On the fundamental equations of piezoelasticity of quasicrystal media

The three-dimensional fundamental equations of elasticity of quasicrystals with extension to quasi-static electric effect are expresses in both differential and variational invariant forms for a regular region of quasicrystal material. The principle of conservation of energy is stated for the regular region and the constitutive relations are obtained for the piezoelasticity of material. A theorem is proved for the uniqueness in solutions of the fundamental equations by means of the energy argument. The sufficient boundary and initial conditions are enumerated for the uniqueness. Hamilton’s principle is stated for the regular region and a three-field variational principle is obtained under some constraint conditions. The constraint conditions, which are generally undesirable in computation, are removed by applying an involutory transformation. Then, a unified variational principle is obtained for the regular region, with one or more fixed internal surface of discontinuity.
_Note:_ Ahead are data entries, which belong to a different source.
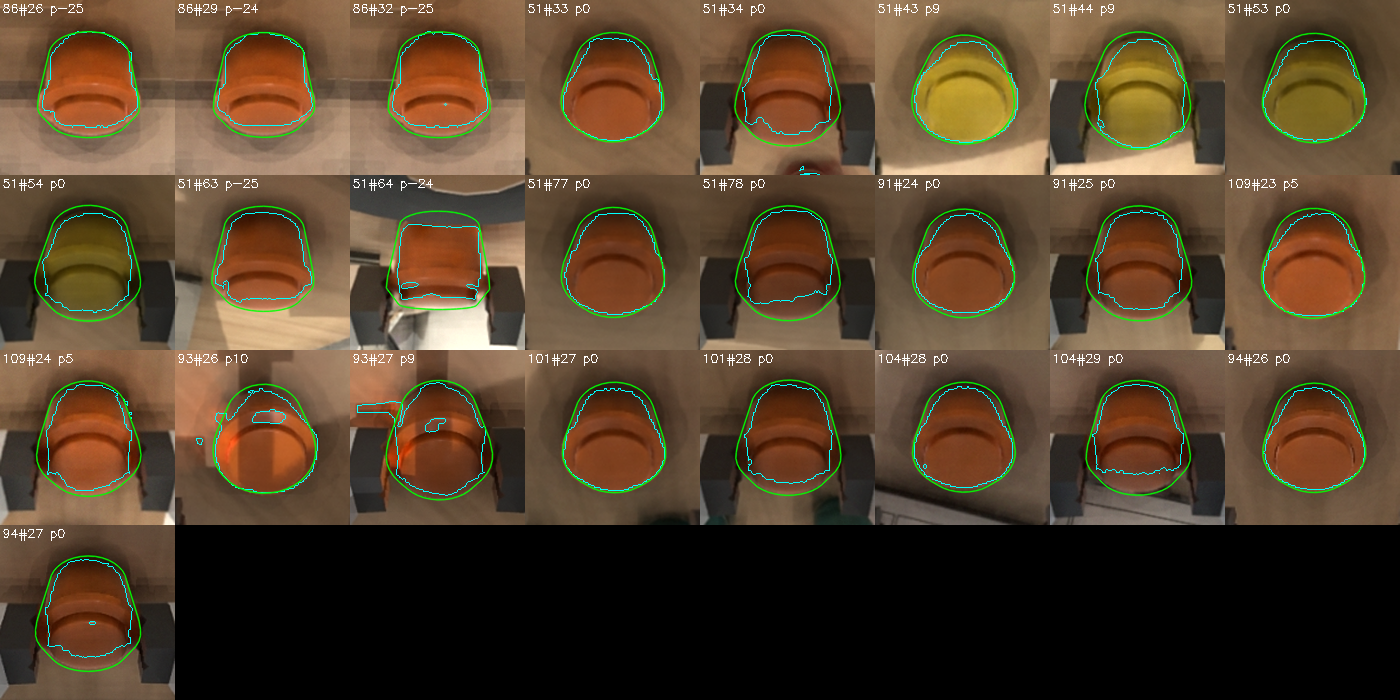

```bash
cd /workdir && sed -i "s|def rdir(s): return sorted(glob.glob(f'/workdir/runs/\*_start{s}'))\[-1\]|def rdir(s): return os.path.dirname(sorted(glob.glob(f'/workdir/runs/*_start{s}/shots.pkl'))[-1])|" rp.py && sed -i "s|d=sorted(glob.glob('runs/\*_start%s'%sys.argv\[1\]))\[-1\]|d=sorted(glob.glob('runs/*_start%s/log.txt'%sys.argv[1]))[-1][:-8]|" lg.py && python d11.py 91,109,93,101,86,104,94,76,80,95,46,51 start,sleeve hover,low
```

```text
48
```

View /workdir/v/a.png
The variational principle operating on all the field variables generates all the fundamental equations of piezoelasticity of quasicrystals under the symmetry conditions of the phonon stress tensor and the initial conditions. The resulting equations, which are expressible in any system of coordinates and may be used through simultaneous approximation upon all the field variables in a direct method of solutions, pave the way to the study of important dislocation, fracture and interface problems of both elasticity and piezoelasticity of quasicrystal materials.